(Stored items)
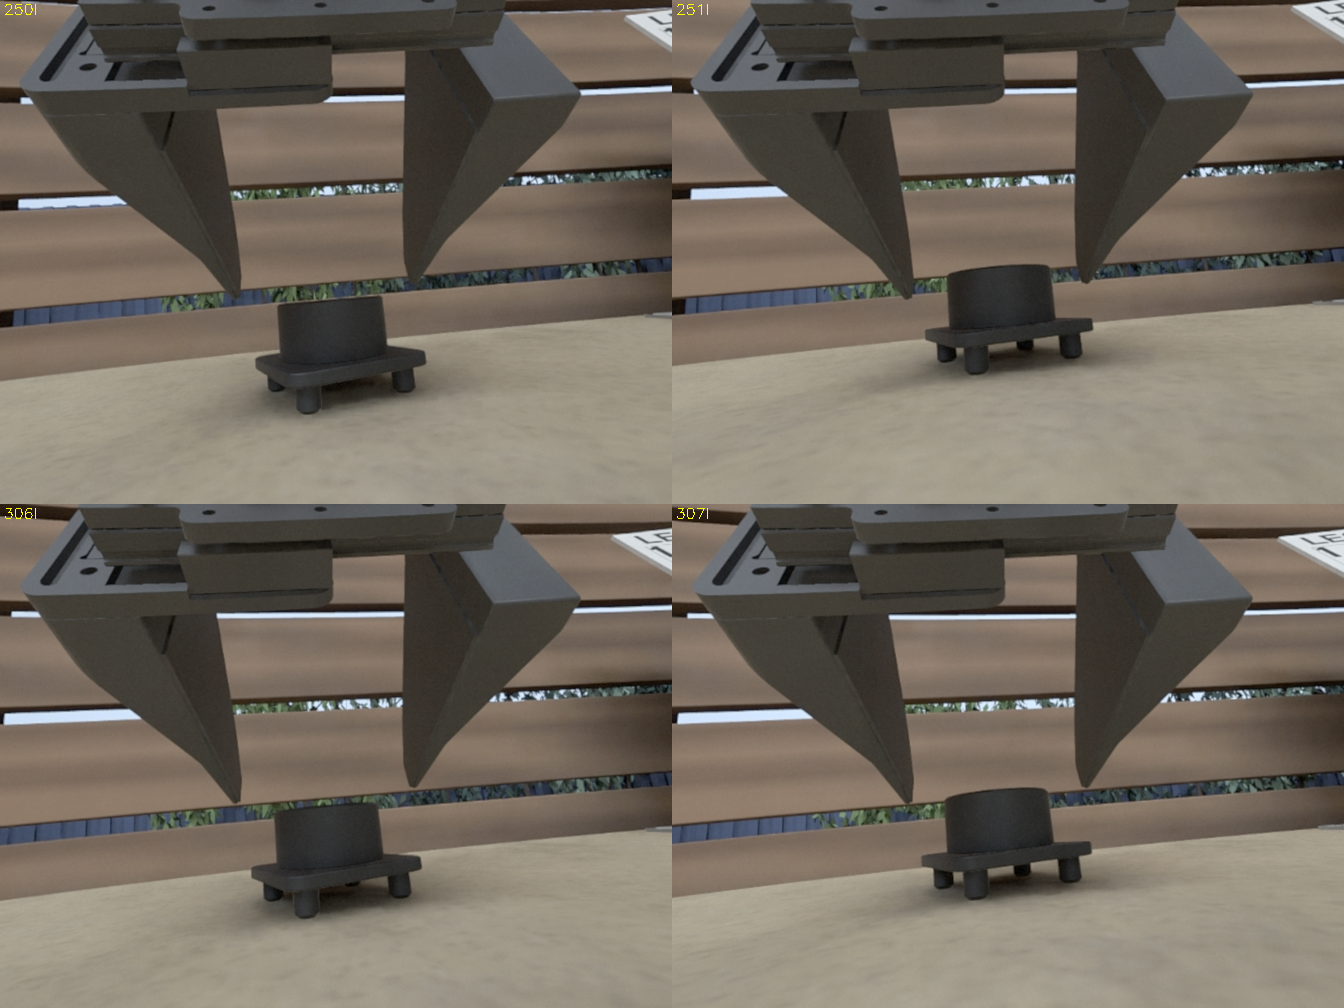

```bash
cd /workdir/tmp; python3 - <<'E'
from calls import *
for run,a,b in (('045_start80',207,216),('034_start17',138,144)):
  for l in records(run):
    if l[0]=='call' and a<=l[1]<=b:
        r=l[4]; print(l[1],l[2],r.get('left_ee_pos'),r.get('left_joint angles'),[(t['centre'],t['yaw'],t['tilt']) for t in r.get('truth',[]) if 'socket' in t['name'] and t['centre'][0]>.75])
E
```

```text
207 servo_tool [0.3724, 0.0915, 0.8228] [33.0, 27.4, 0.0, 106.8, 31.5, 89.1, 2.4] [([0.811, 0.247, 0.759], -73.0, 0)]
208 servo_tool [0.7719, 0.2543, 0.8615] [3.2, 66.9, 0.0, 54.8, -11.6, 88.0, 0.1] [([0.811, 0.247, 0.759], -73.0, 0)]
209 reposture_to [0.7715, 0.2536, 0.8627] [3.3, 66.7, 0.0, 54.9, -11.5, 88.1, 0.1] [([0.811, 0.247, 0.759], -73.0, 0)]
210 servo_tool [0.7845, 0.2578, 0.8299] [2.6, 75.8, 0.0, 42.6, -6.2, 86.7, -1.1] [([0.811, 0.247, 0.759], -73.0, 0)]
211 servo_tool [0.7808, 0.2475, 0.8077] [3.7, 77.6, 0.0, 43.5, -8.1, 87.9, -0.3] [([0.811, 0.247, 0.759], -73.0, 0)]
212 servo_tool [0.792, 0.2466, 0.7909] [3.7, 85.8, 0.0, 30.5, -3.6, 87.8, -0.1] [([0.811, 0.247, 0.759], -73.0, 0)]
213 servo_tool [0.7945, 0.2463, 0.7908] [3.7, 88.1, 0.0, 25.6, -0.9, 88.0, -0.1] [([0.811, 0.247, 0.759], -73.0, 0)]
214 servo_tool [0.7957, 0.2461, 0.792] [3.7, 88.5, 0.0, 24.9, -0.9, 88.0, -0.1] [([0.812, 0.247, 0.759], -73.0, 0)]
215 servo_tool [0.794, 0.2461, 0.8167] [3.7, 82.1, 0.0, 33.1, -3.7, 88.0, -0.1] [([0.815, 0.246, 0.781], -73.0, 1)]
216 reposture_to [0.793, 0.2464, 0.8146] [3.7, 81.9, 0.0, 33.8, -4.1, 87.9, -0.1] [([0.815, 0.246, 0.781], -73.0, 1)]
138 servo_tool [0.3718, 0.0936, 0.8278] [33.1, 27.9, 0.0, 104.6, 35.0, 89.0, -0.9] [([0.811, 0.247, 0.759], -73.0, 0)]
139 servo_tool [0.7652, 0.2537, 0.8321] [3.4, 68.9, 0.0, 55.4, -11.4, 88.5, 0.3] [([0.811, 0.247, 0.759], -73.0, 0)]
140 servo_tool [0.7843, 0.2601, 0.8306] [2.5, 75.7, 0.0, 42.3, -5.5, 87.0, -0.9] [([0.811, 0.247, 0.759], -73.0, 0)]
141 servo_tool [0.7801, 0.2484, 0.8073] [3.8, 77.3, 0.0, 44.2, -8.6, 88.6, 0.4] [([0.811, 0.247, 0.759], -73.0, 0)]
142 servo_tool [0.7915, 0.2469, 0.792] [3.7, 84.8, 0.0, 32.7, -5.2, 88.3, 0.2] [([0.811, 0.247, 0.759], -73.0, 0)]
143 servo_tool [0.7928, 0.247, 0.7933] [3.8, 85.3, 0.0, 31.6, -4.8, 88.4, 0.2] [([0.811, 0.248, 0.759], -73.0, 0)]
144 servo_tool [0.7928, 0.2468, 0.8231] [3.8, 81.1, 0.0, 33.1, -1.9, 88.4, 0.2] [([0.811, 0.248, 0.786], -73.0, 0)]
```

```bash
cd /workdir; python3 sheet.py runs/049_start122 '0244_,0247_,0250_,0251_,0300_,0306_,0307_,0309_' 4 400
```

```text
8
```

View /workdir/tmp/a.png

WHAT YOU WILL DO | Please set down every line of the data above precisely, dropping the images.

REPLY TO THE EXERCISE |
```bash
cd /workdir/tmp; python3 - <<'E'
from calls import *
for run,a,b in (('045_start80',207,216),('034_start17',138,144)):
  for l in records(run):
    if l[0]=='call' and a<=l[1]<=b:
        r=l[4]; print(l[1],l[2],r.get('left_ee_pos'),r.get('left_joint angles'),[(t['centre'],t['yaw'],t['tilt']) for t in r.get('truth',[]) if 'socket' in t['name'] and t['centre'][0]>.75])
E
```

```text
207 servo_tool [0.3724, 0.0915, 0.8228] [33.0, 27.4, 0.0, 106.8, 31.5, 89.1, 2.4] [([0.811, 0.247, 0.759], -73.0, 0)]
208 servo_tool [0.7719, 0.2543, 0.8615] [3.2, 66.9, 0.0, 54.8, -11.6, 88.0, 0.1] [([0.811, 0.247, 0.759], -73.0, 0)]
209 reposture_to [0.7715, 0.2536, 0.8627] [3.3, 66.7, 0.0, 54.9, -11.5, 88.1, 0.1] [([0.811, 0.247, 0.759], -73.0, 0)]
210 servo_tool [0.7845, 0.2578, 0.8299] [2.6, 75.8, 0.0, 42.6, -6.2, 86.7, -1.1] [([0.811, 0.247, 0.759], -73.0, 0)]
211 servo_tool [0.7808, 0.2475, 0.8077] [3.7, 77.6, 0.0, 43.5, -8.1, 87.9, -0.3] [([0.811, 0.247, 0.759], -73.0, 0)]
212 servo_tool [0.792, 0.2466, 0.7909] [3.7, 85.8, 0.0, 30.5, -3.6, 87.8, -0.1] [([0.811, 0.247, 0.759], -73.0, 0)]
213 servo_tool [0.7945, 0.2463, 0.7908] [3.7, 88.1, 0.0, 25.6, -0.9, 88.0, -0.1] [([0.811, 0.247, 0.759], -73.0, 0)]
214 servo_tool [0.7957, 0.2461, 0.792] [3.7, 88.5, 0.0, 24.9, -0.9, 88.0, -0.1] [([0.812, 0.247, 0.759], -73.0, 0)]
215 servo_tool [0.794, 0.2461, 0.8167] [3.7, 82.1, 0.0, 33.1, -3.7, 88.0, -0.1] [([0.815, 0.246, 0.781], -73.0, 1)]
216 reposture_to [0.793, 0.2464, 0.8146] [3.7, 81.9, 0.0, 33.8, -4.1, 87.9, -0.1] [([0.815, 0.246, 0.781], -73.0, 1)]
138 servo_tool [0.3718, 0.0936, 0.8278] [33.1, 27.9, 0.0, 104.6, 35.0, 89.0, -0.9] [([0.811, 0.247, 0.759], -73.0, 0)]
139 servo_tool [0.7652, 0.2537, 0.8321] [3.4, 68.9, 0.0, 55.4, -11.4, 88.5, 0.3] [([0.811, 0.247, 0.759], -73.0, 0)]
140 servo_tool [0.7843, 0.2601, 0.8306] [2.5, 75.7, 0.0, 42.3, -5.5, 87.0, -0.9] [([0.811, 0.247, 0.759], -73.0, 0)]
141 servo_tool [0.7801, 0.2484, 0.8073] [3.8, 77.3, 0.0, 44.2, -8.6, 88.6, 0.4] [([0.811, 0.247, 0.759], -73.0, 0)]
142 servo_tool [0.7915, 0.2469, 0.792] [3.7, 84.8, 0.0, 32.7, -5.2, 88.3, 0.2] [([0.811, 0.247, 0.759], -73.0, 0)]
143 servo_tool [0.7928, 0.247, 0.7933] [3.8, 85.3, 0.0, 31.6, -4.8, 88.4, 0.2] [([0.811, 0.248, 0.759], -73.0, 0)]
144 servo_tool [0.7928, 0.2468, 0.8231] [3.8, 81.1, 0.0, 33.1, -1.9, 88.4, 0.2] [([0.811, 0.248, 0.786], -73.0, 0)]
```

```bash
cd /workdir; python3 sheet.py runs/049_start122 '0244_,0247_,0250_,0251_,0300_,0306_,0307_,0309_' 4 400
```

```text
8
```

View /workdir/tmp/a.png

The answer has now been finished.